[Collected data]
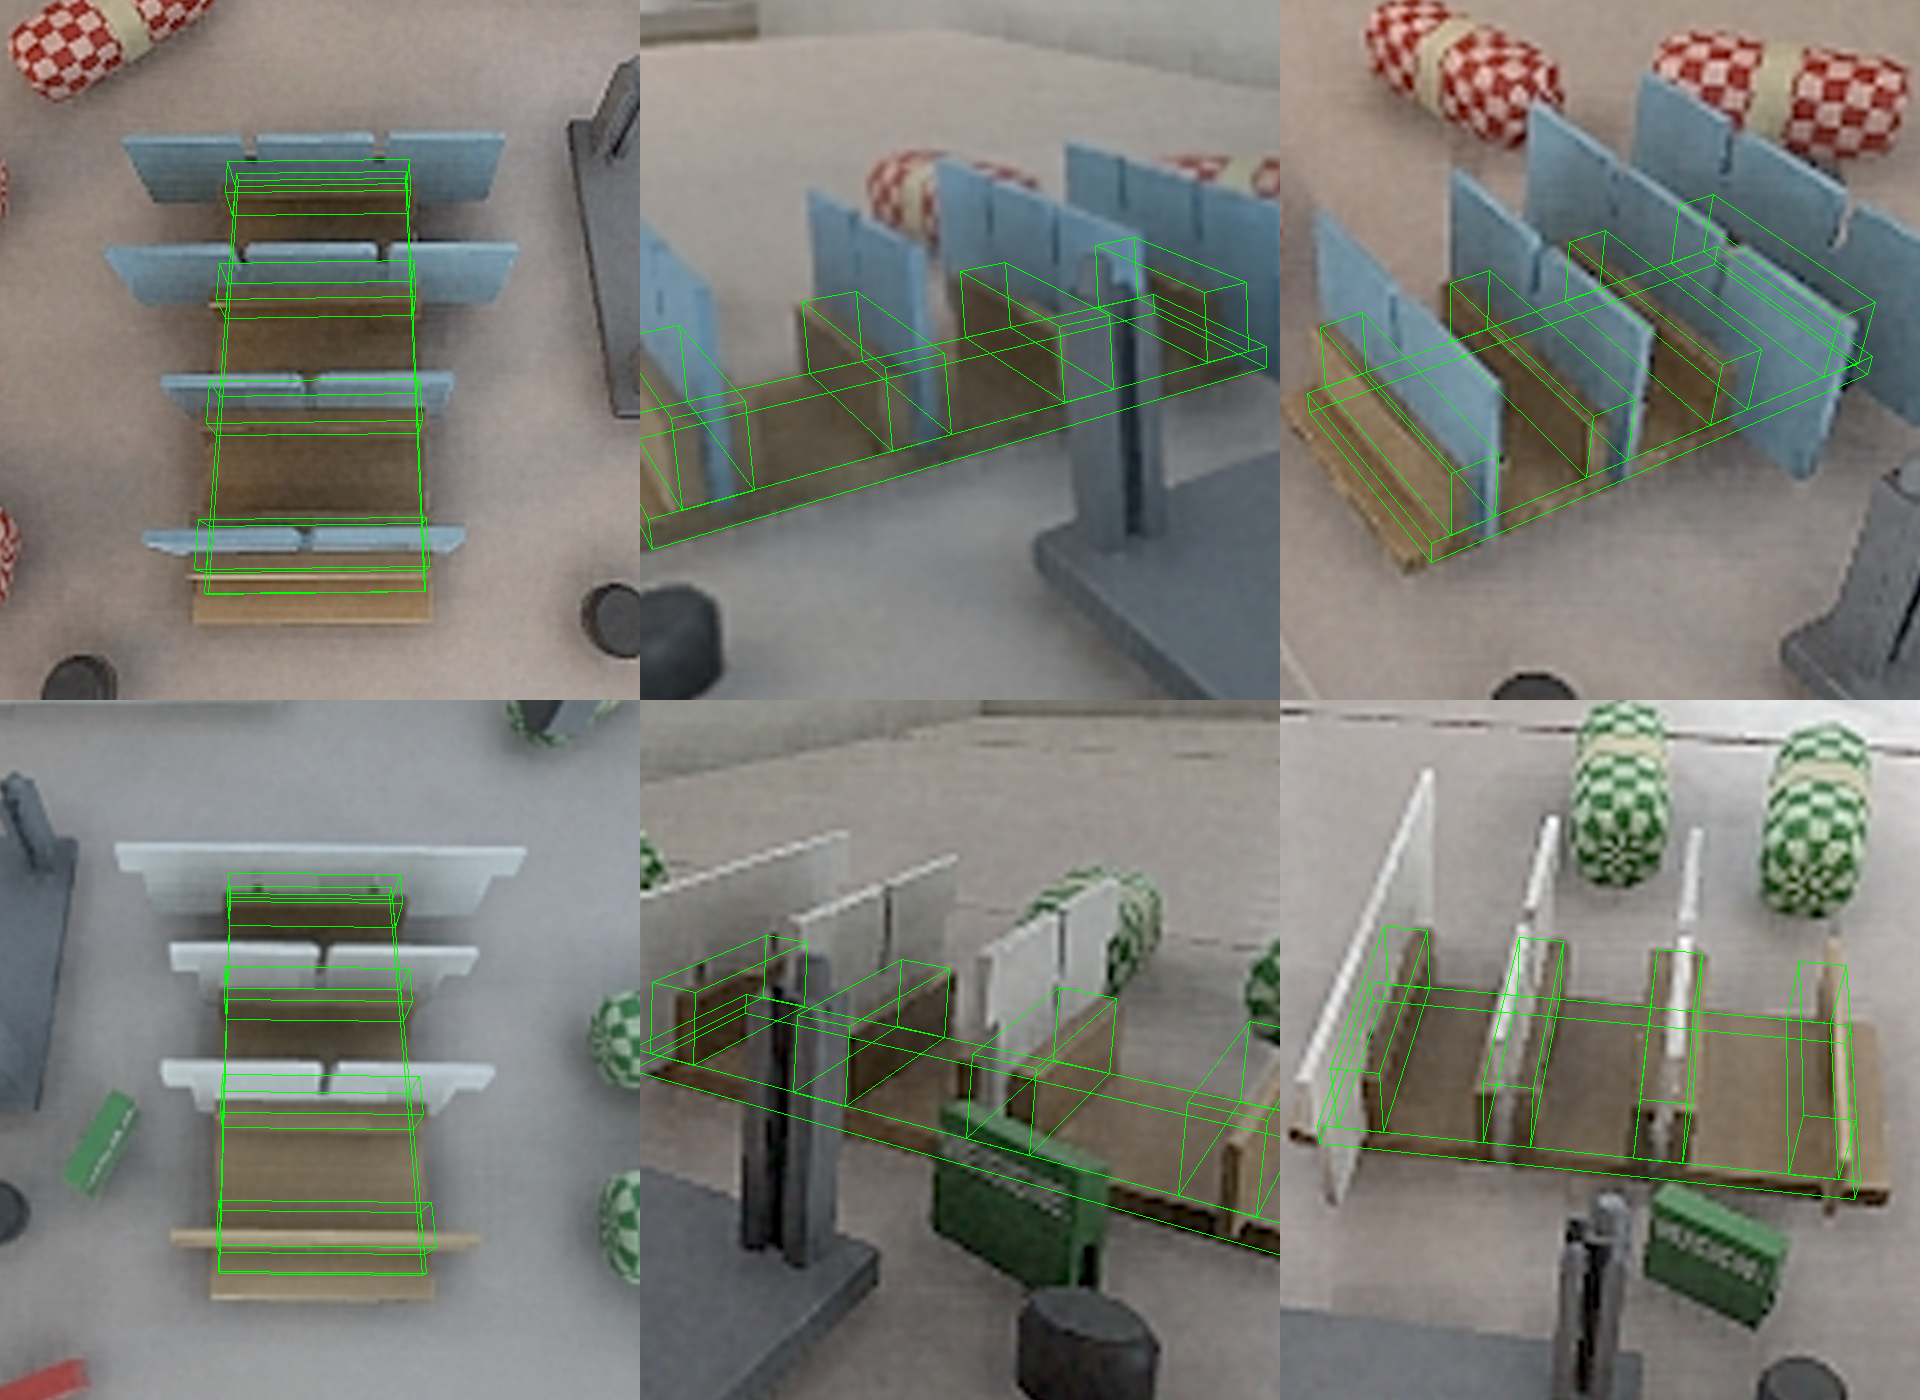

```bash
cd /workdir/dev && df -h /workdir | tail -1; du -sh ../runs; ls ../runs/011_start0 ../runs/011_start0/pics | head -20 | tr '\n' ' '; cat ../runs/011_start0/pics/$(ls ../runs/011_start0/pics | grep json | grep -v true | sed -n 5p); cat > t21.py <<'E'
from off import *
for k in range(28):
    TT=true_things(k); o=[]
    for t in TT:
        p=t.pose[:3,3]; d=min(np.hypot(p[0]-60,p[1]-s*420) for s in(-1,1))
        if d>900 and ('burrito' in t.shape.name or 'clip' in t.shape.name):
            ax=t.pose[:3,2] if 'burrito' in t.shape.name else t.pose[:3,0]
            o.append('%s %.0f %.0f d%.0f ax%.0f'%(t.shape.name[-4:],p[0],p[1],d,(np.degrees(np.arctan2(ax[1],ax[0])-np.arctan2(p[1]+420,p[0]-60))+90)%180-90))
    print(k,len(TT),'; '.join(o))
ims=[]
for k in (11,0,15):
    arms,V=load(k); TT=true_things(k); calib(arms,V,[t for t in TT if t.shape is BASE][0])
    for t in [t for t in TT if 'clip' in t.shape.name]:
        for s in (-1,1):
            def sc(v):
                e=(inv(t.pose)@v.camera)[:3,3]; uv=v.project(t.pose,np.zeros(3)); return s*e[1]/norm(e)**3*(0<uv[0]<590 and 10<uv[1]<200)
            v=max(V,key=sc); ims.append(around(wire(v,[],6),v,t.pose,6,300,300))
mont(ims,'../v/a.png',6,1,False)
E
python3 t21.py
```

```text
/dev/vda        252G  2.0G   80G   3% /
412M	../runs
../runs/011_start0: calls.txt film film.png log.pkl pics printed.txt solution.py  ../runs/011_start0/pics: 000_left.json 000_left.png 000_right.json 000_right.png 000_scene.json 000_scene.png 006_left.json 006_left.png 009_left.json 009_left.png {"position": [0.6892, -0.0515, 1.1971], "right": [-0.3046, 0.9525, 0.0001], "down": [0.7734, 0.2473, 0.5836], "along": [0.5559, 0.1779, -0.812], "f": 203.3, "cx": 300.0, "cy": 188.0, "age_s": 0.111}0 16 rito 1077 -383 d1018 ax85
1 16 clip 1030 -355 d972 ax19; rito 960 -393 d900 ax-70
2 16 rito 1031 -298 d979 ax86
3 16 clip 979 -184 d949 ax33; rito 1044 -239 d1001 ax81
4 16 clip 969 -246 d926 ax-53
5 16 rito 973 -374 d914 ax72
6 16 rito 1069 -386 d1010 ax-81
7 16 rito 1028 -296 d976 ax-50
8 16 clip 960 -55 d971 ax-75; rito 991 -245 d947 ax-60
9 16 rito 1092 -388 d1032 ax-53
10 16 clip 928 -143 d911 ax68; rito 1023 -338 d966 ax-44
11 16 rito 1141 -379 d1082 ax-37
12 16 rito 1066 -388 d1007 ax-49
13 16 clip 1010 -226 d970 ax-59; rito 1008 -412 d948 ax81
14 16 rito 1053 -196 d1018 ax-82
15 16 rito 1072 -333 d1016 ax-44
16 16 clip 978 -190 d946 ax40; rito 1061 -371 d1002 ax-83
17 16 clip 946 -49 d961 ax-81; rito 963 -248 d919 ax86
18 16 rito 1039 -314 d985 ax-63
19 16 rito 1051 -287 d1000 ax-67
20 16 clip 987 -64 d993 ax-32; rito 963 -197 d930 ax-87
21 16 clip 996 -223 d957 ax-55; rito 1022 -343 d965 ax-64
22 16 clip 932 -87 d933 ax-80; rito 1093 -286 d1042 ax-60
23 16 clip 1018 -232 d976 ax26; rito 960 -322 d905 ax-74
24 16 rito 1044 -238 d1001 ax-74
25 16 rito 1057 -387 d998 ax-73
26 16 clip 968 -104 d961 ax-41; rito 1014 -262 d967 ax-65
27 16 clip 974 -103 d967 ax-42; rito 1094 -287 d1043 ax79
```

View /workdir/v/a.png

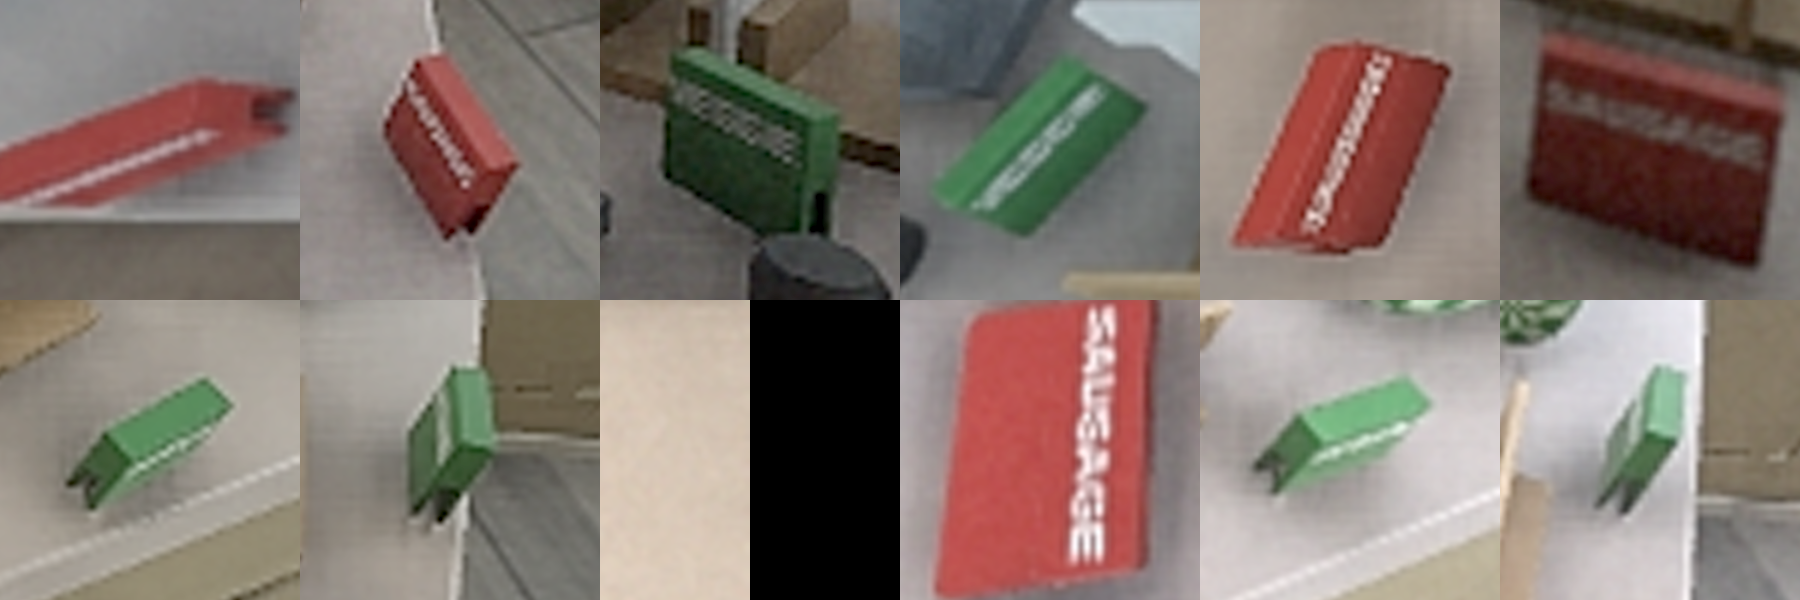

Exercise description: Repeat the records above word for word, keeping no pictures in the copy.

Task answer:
```bash
cd /workdir/dev && df -h /workdir | tail -1; du -sh ../runs; ls ../runs/011_start0 ../runs/011_start0/pics | head -20 | tr '\n' ' '; cat ../runs/011_start0/pics/$(ls ../runs/011_start0/pics | grep json | grep -v true | sed -n 5p); cat > t21.py <<'E'
from off import *
for k in range(28):
    TT=true_things(k); o=[]
    for t in TT:
        p=t.pose[:3,3]; d=min(np.hypot(p[0]-60,p[1]-s*420) for s in(-1,1))
        if d>900 and ('burrito' in t.shape.name or 'clip' in t.shape.name):
            ax=t.pose[:3,2] if 'burrito' in t.shape.name else t.pose[:3,0]
            o.append('%s %.0f %.0f d%.0f ax%.0f'%(t.shape.name[-4:],p[0],p[1],d,(np.degrees(np.arctan2(ax[1],ax[0])-np.arctan2(p[1]+420,p[0]-60))+90)%180-90))
    print(k,len(TT),'; '.join(o))
ims=[]
for k in (11,0,15):
    arms,V=load(k); TT=true_things(k); calib(arms,V,[t for t in TT if t.shape is BASE][0])
    for t in [t for t in TT if 'clip' in t.shape.name]:
        for s in (-1,1):
            def sc(v):
                e=(inv(t.pose)@v.camera)[:3,3]; uv=v.project(t.pose,np.zeros(3)); return s*e[1]/norm(e)**3*(0<uv[0]<590 and 10<uv[1]<200)
            v=max(V,key=sc); ims.append(around(wire(v,[],6),v,t.pose,6,300,300))
mont(ims,'../v/a.png',6,1,False)
E
python3 t21.py
```

```text
/dev/vda        252G  2.0G   80G   3% /
412M	../runs
../runs/011_start0: calls.txt film film.png log.pkl pics printed.txt solution.py  ../runs/011_start0/pics: 000_left.json 000_left.png 000_right.json 000_right.png 000_scene.json 000_scene.png 006_left.json 006_left.png 009_left.json 009_left.png {"position": [0.6892, -0.0515, 1.1971], "right": [-0.3046, 0.9525, 0.0001], "down": [0.7734, 0.2473, 0.5836], "along": [0.5559, 0.1779, -0.812], "f": 203.3, "cx": 300.0, "cy": 188.0, "age_s": 0.111}0 16 rito 1077 -383 d1018 ax85
1 16 clip 1030 -355 d972 ax19; rito 960 -393 d900 ax-70
2 16 rito 1031 -298 d979 ax86
3 16 clip 979 -184 d949 ax33; rito 1044 -239 d1001 ax81
4 16 clip 969 -246 d926 ax-53
5 16 rito 973 -374 d914 ax72
6 16 rito 1069 -386 d1010 ax-81
7 16 rito 1028 -296 d976 ax-50
8 16 clip 960 -55 d971 ax-75; rito 991 -245 d947 ax-60
9 16 rito 1092 -388 d1032 ax-53
10 16 clip 928 -143 d911 ax68; rito 1023 -338 d966 ax-44
11 16 rito 1141 -379 d1082 ax-37
12 16 rito 1066 -388 d1007 ax-49
13 16 clip 1010 -226 d970 ax-59; rito 1008 -412 d948 ax81
14 16 rito 1053 -196 d1018 ax-82
15 16 rito 1072 -333 d1016 ax-44
16 16 clip 978 -190 d946 ax40; rito 1061 -371 d1002 ax-83
17 16 clip 946 -49 d961 ax-81; rito 963 -248 d919 ax86
18 16 rito 1039 -314 d985 ax-63
19 16 rito 1051 -287 d1000 ax-67
20 16 clip 987 -64 d993 ax-32; rito 963 -197 d930 ax-87
21 16 clip 996 -223 d957 ax-55; rito 1022 -343 d965 ax-64
22 16 clip 932 -87 d933 ax-80; rito 1093 -286 d1042 ax-60
23 16 clip 1018 -232 d976 ax26; rito 960 -322 d905 ax-74
24 16 rito 1044 -238 d1001 ax-74
25 16 rito 1057 -387 d998 ax-73
26 16 clip 968 -104 d961 ax-41; rito 1014 -262 d967 ax-65
27 16 clip 974 -103 d967 ax-42; rito 1094 -287 d1043 ax79
```

View /workdir/v/a.png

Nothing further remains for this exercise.